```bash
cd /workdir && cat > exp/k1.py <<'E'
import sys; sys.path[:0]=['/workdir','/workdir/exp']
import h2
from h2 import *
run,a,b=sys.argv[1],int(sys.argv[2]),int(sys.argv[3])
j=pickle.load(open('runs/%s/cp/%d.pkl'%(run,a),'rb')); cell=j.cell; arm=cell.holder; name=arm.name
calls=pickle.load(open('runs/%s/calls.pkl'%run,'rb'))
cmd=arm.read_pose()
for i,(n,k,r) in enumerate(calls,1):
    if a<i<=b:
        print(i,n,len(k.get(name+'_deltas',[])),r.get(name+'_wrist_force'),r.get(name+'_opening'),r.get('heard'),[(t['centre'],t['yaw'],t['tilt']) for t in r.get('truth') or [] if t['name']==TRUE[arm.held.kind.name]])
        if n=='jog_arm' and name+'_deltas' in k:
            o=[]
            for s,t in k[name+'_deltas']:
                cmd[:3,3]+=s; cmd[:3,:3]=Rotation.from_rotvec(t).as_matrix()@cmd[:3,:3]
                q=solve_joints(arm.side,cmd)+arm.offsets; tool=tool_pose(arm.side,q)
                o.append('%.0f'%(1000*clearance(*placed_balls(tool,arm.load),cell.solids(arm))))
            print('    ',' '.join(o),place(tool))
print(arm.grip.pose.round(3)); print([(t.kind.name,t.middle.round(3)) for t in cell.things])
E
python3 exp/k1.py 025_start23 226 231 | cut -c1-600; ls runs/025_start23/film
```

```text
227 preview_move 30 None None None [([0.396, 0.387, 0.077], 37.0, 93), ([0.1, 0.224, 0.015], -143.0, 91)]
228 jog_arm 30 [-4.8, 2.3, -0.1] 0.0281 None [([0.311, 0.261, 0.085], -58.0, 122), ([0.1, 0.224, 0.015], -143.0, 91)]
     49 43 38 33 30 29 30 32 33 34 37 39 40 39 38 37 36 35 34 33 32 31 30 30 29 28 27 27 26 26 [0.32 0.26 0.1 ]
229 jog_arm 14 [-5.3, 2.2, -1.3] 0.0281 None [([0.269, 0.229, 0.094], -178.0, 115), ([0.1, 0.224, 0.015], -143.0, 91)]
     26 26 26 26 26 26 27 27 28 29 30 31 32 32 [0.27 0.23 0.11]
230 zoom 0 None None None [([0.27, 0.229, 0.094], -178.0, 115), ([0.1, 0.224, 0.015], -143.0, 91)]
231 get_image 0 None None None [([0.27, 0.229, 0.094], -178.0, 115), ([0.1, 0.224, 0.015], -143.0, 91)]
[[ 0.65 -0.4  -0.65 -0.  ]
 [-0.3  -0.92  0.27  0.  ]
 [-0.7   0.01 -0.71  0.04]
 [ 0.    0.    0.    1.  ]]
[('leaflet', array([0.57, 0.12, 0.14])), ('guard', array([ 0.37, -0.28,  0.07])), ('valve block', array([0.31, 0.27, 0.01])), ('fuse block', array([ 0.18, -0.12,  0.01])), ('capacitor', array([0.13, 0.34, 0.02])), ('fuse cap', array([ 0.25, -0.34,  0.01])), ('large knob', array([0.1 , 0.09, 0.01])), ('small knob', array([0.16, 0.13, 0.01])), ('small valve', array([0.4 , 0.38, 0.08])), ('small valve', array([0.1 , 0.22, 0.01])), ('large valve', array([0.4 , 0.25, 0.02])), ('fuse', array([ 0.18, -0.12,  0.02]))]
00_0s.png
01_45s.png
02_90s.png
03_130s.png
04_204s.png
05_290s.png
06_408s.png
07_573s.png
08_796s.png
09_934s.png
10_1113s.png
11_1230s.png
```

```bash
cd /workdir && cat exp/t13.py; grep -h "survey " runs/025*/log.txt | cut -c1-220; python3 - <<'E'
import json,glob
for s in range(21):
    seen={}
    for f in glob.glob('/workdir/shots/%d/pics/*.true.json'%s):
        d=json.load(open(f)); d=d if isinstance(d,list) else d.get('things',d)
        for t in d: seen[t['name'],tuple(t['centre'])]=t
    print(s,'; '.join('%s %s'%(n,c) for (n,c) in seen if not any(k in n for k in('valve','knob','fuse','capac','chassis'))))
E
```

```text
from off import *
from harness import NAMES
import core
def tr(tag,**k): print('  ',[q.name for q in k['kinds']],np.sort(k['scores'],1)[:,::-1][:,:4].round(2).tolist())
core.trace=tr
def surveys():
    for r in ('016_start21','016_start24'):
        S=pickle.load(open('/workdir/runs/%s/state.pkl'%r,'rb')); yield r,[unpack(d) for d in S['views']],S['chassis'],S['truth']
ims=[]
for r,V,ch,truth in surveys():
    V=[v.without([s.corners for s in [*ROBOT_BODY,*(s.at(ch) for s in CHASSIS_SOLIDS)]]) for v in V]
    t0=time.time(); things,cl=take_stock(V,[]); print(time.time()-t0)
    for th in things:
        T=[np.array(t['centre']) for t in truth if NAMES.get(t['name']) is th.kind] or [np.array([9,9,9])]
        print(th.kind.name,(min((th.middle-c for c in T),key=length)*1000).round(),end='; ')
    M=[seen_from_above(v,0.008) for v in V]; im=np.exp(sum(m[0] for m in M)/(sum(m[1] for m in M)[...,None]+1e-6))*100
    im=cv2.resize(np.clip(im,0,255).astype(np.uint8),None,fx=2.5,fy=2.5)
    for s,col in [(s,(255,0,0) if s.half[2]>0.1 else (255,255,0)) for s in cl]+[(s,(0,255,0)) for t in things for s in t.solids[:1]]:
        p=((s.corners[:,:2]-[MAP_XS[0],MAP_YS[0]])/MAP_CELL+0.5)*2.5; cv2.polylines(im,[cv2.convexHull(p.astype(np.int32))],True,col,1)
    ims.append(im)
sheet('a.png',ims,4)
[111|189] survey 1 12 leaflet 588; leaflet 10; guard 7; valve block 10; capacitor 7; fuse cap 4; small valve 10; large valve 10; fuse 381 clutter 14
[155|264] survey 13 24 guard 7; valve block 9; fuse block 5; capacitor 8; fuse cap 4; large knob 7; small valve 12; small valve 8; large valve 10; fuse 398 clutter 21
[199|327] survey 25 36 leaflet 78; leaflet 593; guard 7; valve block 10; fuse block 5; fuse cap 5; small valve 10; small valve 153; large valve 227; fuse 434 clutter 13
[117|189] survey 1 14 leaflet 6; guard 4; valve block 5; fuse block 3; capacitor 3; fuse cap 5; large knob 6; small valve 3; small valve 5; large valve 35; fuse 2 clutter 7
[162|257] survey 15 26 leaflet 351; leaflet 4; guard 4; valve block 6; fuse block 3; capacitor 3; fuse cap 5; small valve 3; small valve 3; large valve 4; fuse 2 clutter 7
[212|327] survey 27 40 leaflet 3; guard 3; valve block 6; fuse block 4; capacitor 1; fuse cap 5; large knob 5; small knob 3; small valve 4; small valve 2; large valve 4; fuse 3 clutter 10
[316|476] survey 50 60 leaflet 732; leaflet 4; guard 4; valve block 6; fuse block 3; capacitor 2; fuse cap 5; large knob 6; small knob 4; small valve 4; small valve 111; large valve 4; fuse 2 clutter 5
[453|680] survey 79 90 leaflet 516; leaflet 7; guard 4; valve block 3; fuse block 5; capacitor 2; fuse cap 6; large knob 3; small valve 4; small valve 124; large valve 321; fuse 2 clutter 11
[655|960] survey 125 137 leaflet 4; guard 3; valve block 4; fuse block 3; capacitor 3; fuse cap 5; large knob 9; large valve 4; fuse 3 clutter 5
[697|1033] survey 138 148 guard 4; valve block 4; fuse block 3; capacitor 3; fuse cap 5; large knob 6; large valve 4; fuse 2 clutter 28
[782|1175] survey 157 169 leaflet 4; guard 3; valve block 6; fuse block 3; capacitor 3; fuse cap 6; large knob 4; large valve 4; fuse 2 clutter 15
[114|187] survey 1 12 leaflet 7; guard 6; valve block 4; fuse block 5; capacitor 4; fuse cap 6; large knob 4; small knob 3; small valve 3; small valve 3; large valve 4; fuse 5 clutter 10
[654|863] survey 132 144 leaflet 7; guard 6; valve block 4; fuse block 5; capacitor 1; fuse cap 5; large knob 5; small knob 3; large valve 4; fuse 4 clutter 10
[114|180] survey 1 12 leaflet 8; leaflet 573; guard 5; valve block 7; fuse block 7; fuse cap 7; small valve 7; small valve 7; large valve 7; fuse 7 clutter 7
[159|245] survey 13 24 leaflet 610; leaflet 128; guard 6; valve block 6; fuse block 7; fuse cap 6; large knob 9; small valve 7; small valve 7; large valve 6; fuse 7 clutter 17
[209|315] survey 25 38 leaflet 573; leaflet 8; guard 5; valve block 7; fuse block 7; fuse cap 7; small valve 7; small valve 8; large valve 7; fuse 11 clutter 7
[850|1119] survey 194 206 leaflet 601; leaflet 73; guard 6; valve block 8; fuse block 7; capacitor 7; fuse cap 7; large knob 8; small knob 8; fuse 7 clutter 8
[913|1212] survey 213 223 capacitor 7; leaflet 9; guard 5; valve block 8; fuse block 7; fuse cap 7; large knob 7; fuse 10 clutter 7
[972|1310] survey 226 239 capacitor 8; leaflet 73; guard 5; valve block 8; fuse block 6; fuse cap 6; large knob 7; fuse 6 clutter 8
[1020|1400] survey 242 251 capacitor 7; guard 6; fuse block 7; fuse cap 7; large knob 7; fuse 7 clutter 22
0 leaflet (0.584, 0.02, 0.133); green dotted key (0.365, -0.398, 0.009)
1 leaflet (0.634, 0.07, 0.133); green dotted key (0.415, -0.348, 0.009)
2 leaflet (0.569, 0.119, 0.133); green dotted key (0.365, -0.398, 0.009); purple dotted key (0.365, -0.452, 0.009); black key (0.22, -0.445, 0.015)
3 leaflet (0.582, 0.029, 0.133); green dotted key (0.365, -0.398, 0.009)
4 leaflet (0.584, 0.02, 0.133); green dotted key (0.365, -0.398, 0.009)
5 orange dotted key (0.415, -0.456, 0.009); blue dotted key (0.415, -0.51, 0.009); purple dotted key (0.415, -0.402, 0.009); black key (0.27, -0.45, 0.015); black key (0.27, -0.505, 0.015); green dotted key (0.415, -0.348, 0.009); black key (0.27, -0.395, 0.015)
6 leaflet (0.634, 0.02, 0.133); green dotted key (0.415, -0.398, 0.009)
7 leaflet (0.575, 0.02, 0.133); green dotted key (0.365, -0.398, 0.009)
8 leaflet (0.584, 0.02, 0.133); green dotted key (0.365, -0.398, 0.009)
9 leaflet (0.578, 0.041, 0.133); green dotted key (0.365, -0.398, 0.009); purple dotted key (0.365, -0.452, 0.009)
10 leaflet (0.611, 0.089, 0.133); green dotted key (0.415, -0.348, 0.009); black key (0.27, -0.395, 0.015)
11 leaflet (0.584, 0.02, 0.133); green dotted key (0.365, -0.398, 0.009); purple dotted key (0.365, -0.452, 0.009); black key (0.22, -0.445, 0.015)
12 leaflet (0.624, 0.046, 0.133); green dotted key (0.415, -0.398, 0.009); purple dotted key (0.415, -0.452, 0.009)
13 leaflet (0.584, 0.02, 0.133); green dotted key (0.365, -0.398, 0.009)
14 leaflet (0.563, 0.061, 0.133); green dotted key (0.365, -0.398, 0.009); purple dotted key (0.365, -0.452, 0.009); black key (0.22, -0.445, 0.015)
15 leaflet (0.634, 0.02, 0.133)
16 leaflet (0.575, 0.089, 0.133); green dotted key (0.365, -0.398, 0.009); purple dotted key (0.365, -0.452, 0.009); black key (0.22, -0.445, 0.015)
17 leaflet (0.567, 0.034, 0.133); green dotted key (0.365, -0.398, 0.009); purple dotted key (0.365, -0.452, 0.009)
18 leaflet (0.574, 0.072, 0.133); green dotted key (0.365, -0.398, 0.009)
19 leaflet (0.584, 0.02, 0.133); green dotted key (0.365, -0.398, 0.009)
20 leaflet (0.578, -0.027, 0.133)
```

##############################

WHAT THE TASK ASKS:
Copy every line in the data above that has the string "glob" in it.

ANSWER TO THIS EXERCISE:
import json,glob
    for f in glob.glob('/workdir/shots/%d/pics/*.true.json'%s):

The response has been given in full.